Saudi Arabia considers Sudan vital to its national security as it shares a long border with the Red Sea.

The UAE, one of the region’s most assertive nations, also views it as strategic to its interests and fears the Sudanese Armed Forces have been infiltrated by Islamists.

Map showing Houthi control in Yemen

In Yemen, Saudi Arabia led an Arab coalition that intervened in that country’s civil war in 2015 to fight Iranian-backed Houthis after the rebels seized Sana’a, the capital, and ousted the government.

The UAE was its main partner in the coalition, but it and Saudi Arabia backed different anti-Houthi factions that have at times fought with each other.

Abu Dhabi began pulling its forces out of Yemen in 2019 as it shifted its policy. That year, it was accused by the Yemeni government of bombing its forces.

It continues to back the STC, which is the most powerful southern group. The STC is ostensibly part of the Yemeni government, but it wants the south to become a separate state, as it was before Yemen’s unification in 1990.

In its strongest statement on the STC’s offensive, Saudi Arabia on Thursday condemned the group’s military advances, saying they were carried out unilaterally without the approval of Yemen’s government or in co-ordination with the Saudi-led coalition.

“As such, these movements resulted in an unjustified escalation that harmed the interests of the Yemeni people,” the Saudi foreign ministry said.

It added that it had been working with the “brotherly” UAE and the Yemeni government to “contain the situation”. It was hopeful, it said, that the “public interest would prevail through ending the escalation” by the STC and “the withdrawal of its forces” from the two provinces.

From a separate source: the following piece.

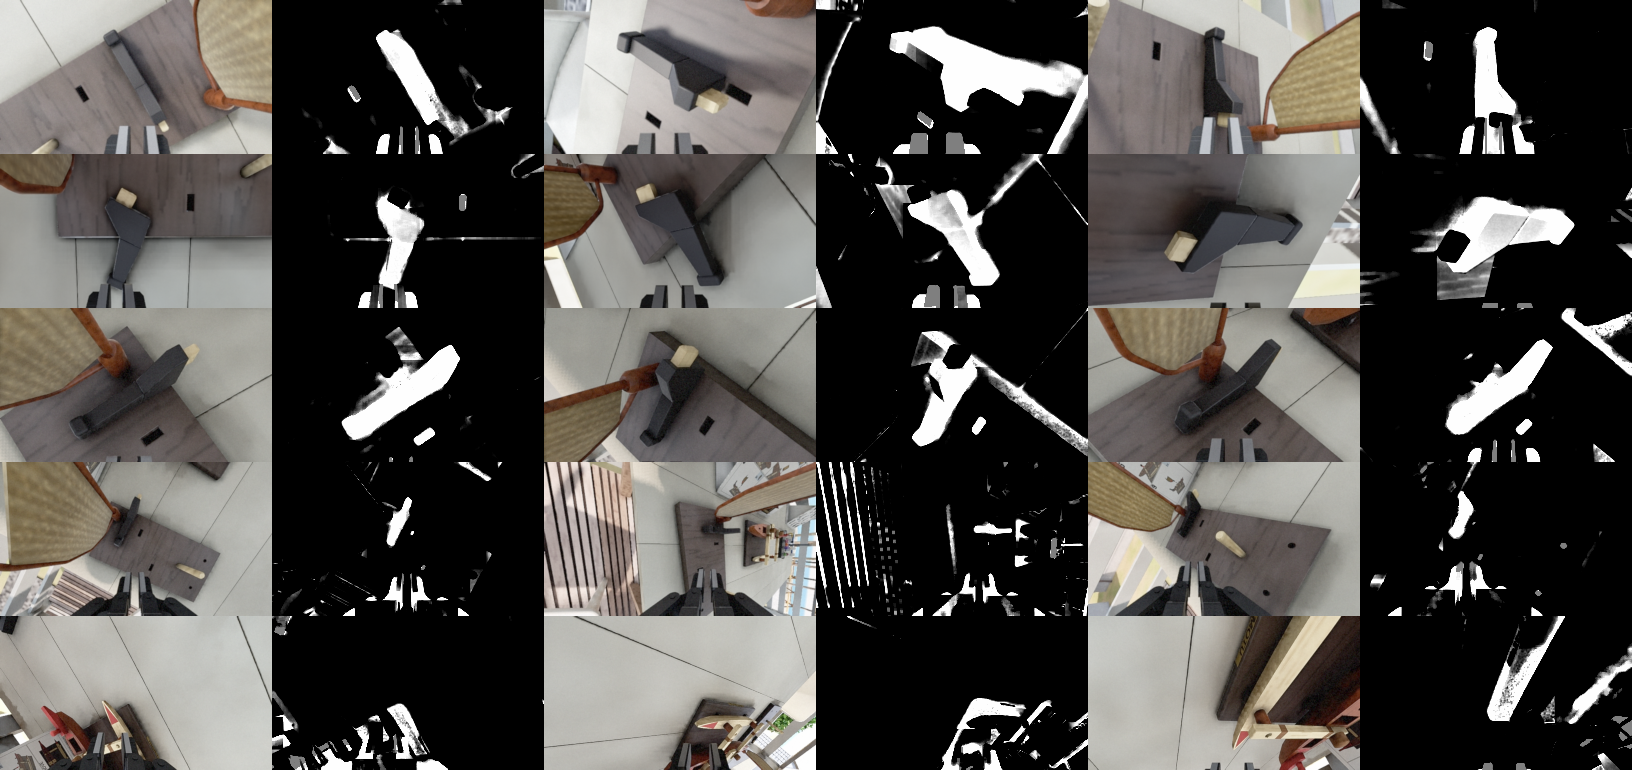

The STC said it launched its offensive after local factions halted crude production in Hadhramaut, the main source of oil revenue for the southern authorities. The offensive also aimed to combat Islamist extremists and to prevent weapons smuggling to the Houthis, who control most of the populous north, the STC said.

The group claimed the offensive gave it control across Yemen’s southern provinces, triggering a crisis in the Riyadh-backed government and undermining Saudi Arabia’s influence in Yemen.

It has shown no willingness to withdraw, with Amr al-Bidh, a senior STC official, saying this was “not an option”.

Saudi Arabia has been seeking to extract itself from the war for several years, after agreeing to a truce with the Houthis in 2022.